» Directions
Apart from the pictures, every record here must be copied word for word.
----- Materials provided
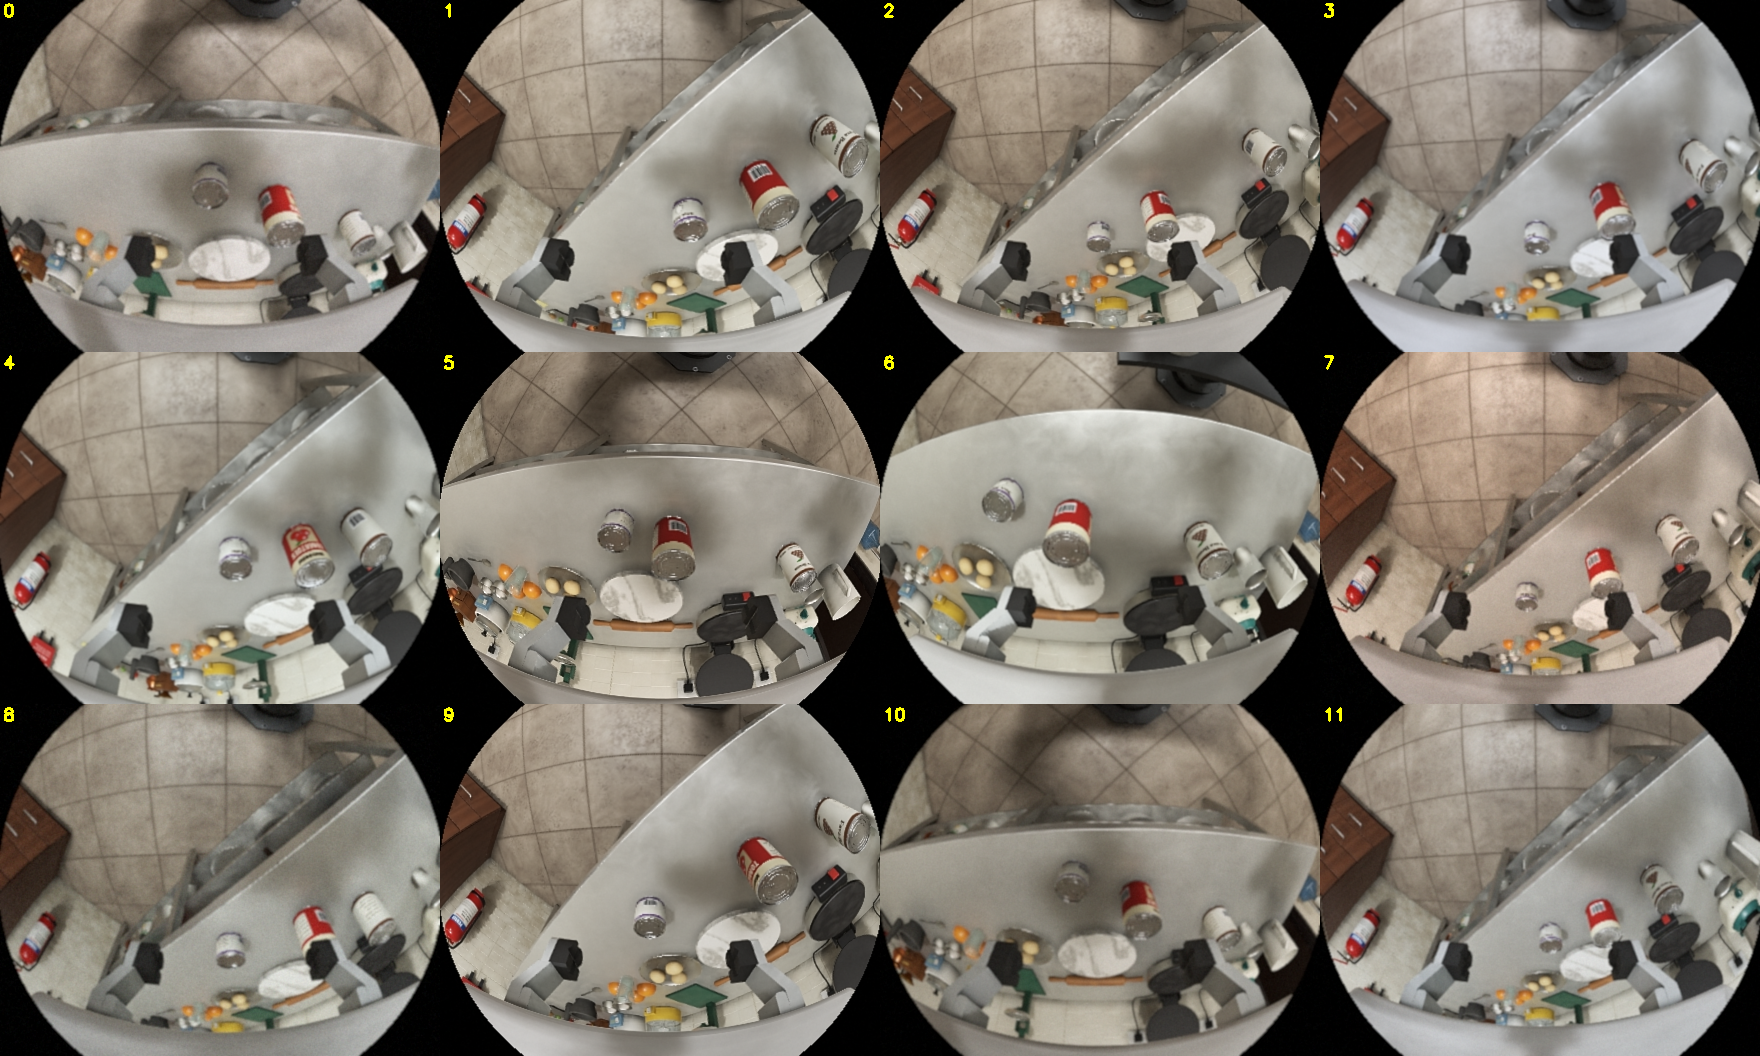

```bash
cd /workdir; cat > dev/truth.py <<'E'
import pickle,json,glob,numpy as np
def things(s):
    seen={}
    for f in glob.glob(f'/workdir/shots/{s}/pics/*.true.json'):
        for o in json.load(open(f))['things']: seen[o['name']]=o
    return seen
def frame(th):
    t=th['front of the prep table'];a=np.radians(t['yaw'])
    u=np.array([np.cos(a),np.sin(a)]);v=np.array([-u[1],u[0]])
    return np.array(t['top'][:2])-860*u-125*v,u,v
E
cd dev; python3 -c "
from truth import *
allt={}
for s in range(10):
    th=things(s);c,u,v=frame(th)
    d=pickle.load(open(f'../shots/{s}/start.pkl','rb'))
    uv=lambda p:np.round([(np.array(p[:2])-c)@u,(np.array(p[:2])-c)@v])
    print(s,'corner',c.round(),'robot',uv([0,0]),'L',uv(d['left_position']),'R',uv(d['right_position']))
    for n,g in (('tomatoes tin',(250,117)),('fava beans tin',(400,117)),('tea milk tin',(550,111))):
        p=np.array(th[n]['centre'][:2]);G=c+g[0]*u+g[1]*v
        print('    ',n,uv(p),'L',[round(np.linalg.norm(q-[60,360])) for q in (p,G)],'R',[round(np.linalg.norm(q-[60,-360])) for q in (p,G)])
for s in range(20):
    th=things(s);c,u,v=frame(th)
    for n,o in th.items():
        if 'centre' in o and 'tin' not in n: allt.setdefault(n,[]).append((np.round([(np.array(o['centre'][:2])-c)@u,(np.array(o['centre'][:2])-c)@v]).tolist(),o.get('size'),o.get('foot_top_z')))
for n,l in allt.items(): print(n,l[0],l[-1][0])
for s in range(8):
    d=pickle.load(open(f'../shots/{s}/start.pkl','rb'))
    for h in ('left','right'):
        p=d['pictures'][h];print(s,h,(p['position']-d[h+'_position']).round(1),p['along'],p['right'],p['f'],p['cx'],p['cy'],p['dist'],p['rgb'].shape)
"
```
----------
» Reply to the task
```bash
cd /workdir; cat > dev/truth.py <<'E'
import pickle,json,glob,numpy as np
def things(s):
    seen={}
    for f in glob.glob(f'/workdir/shots/{s}/pics/*.true.json'):
        for o in json.load(open(f))['things']: seen[o['name']]=o
    return seen
def frame(th):
    t=th['front of the prep table'];a=np.radians(t['yaw'])
    u=np.array([np.cos(a),np.sin(a)]);v=np.array([-u[1],u[0]])
    return np.array(t['top'][:2])-860*u-125*v,u,v
E
cd dev; python3 -c "
from truth import *
allt={}
for s in range(10):
    th=things(s);c,u,v=frame(th)
    d=pickle.load(open(f'../shots/{s}/start.pkl','rb'))
    uv=lambda p:np.round([(np.array(p[:2])-c)@u,(np.array(p[:2])-c)@v])
    print(s,'corner',c.round(),'robot',uv([0,0]),'L',uv(d['left_position']),'R',uv(d['right_position']))
    for n,g in (('tomatoes tin',(250,117)),('fava beans tin',(400,117)),('tea milk tin',(550,111))):
        p=np.array(th[n]['centre'][:2]);G=c+g[0]*u+g[1]*v
        print('    ',n,uv(p),'L',[round(np.linalg.norm(q-[60,360])) for q in (p,G)],'R',[round(np.linalg.norm(q-[60,-360])) for q in (p,G)])
for s in range(20):
    th=things(s);c,u,v=frame(th)
    for n,o in th.items():
        if 'centre' in o and 'tin' not in n: allt.setdefault(n,[]).append((np.round([(np.array(o['centre'][:2])-c)@u,(np.array(o['centre'][:2])-c)@v]).tolist(),o.get('size'),o.get('foot_top_z')))
for n,l in allt.items(): print(n,l[0],l[-1][0])
for s in range(8):
    d=pickle.load(open(f'../shots/{s}/start.pkl','rb'))
    for h in ('left','right'):
        p=d['pictures'][h];print(s,h,(p['position']-d[h+'_position']).round(1),p['along'],p['right'],p['f'],p['cx'],p['cy'],p['dist'],p['rgb'].shape)
"
```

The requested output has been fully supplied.